A while ago our 23 year old Atwood water heater, model GH6-6E was giving us some problems...it is an early model Direct Spark Ignition style, and until recently has been working flawlessly.

So first it started overheating, causing water to pour out of the pressure relief valve...which would pour down on the wiring and cause the water heater to go out.  I replaced the 1/2 pipe theaded pressure relief valve as a precaution (a cheap part), and then went ahead and replaced the ECO and Thermostat switch, also cheap parts and easy to reinstall...even comes with the black foam self adhesive cover.  At the recommendation of Atwood's tech support, I also cleaned the scale out of the tank, which they said could build up over the years and shield the thermostat from the true tank temp.

Cleaning the scale out of the tank is easy.  You shut off your water supply, then remove the pressure relief valve and the drain plug.  Obviously let the water cool down first!  Then you replace the drain plug, and using a funnel, pour 4 gallons of white vinegar into the tank through the relief valve hole.  Top it off with water, which won't take much, and let it sit for 24 hours.  After 24 hours, remove the drain plug and let it all drain out...you'll see all KINDS of white particulate matter pour out!  And the white vinegar will now look milky.  Put a cone shaped water nozzle on a garden hose, and put it in the pressure relief hole and turn it on...just let it run until the water runs clear...it will take a while, and you'll see a lot MORE white crud and scale come out of the tank.  Now put teflon tape on the pipe threads of the drain plug and install it, and do the same for the pressure relief valve, and tighten them down.  Turn back on your water supply, and then turn one of your faucets in the RV on all the way to hot to fill the tank with water.  Once all the air spurts out, the tank is full and you can turn on the water heater again.

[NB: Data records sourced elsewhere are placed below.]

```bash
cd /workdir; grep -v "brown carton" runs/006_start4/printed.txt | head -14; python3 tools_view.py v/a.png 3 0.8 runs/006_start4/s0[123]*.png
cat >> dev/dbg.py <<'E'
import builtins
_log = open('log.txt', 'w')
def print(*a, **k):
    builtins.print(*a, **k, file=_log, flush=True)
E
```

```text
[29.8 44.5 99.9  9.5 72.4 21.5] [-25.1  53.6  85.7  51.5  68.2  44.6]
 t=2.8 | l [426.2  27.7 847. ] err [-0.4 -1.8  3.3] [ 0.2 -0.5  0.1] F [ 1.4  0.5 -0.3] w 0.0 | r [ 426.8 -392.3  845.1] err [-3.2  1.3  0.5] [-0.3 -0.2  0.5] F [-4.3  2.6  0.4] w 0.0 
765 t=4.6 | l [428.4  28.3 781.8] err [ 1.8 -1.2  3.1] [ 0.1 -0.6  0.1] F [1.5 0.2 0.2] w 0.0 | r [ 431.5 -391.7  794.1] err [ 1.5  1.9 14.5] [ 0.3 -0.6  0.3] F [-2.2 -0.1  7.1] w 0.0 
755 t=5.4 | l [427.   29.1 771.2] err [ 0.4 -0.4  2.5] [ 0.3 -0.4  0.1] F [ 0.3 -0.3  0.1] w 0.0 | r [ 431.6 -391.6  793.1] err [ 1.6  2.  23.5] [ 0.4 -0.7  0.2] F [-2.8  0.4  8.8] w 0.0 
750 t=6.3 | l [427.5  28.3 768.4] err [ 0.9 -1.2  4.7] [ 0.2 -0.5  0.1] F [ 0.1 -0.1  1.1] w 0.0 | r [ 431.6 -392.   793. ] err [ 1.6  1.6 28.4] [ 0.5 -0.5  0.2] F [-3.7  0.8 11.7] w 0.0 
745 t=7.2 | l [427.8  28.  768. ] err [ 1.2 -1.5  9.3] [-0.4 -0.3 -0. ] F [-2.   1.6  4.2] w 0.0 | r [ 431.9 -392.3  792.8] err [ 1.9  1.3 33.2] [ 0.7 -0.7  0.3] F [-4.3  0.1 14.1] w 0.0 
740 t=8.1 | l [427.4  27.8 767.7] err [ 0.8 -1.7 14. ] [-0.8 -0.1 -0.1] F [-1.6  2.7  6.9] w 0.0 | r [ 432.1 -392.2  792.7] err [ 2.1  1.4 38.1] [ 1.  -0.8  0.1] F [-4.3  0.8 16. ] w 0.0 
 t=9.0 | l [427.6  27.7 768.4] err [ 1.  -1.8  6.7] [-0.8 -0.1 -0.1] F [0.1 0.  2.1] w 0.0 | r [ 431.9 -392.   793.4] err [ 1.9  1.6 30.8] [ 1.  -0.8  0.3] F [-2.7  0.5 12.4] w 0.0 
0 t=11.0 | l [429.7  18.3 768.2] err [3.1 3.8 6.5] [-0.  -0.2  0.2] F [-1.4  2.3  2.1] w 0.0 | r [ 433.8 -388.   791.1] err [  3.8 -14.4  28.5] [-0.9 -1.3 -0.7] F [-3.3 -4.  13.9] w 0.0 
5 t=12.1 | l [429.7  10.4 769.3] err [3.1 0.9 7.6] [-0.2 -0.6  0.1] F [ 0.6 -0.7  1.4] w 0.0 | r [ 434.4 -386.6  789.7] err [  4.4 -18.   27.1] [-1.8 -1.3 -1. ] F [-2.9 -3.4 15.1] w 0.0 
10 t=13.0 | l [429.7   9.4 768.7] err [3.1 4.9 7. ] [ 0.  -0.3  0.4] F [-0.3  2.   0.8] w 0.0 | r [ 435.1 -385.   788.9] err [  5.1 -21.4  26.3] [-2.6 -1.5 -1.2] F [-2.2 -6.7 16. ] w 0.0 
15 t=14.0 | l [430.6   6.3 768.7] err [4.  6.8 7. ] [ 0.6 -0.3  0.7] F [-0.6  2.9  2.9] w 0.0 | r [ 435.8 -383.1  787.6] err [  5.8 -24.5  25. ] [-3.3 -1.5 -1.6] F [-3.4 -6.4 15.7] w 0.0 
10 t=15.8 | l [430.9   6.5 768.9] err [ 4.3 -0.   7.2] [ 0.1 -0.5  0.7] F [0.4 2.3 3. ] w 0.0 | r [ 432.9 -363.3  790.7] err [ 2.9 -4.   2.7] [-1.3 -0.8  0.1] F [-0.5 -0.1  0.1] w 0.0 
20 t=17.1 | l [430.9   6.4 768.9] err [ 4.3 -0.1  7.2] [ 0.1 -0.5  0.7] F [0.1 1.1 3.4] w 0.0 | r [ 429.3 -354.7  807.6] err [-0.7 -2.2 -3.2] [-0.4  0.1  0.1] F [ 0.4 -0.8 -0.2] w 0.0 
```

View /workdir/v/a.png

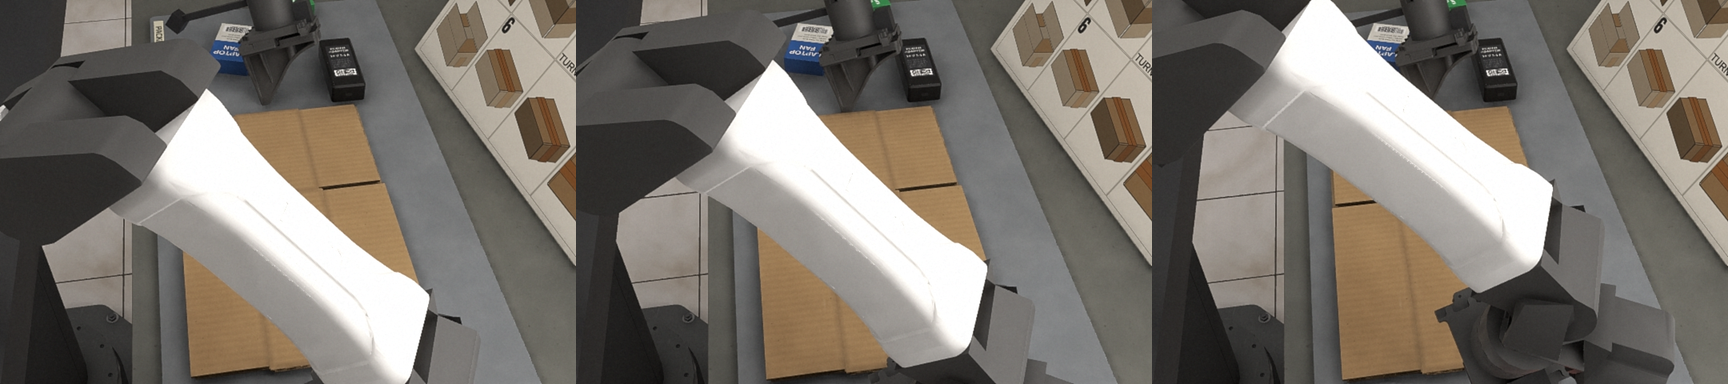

I did the flushing before installing the new ECO and Thermostat switches so they wouldn't get all wet...and then dried all the wiring off with my wife's hair blow dryer.  I turned on the switch inside the RV and she fired right up, didn't overheat, and was fine for a while.  Total cost of the above repairs was 15 bucks for the ECO and Thermostat switch kit, 15 bucks for the new pressure relief valve, and about 4 bucks for all the vinegar...for a grand total of 34 bucks.

Now some have said that my next step was overkill and unnecessary, but I did it anyways.  I bought an aftermarket drain plug with a 4 inch anode rod attached, to help keep the scale away.  Apparently Atwood lines their aluminum tanks with a substantially thick anode material, but heck, it was only 10 bucks, the old plug was knurled from someone using the wrong tool, and I figure at 23 years old some of that anode material has to be wearing away, so I went ahead and did it anyways for peace of mind.  Brings the total to 44 bucks.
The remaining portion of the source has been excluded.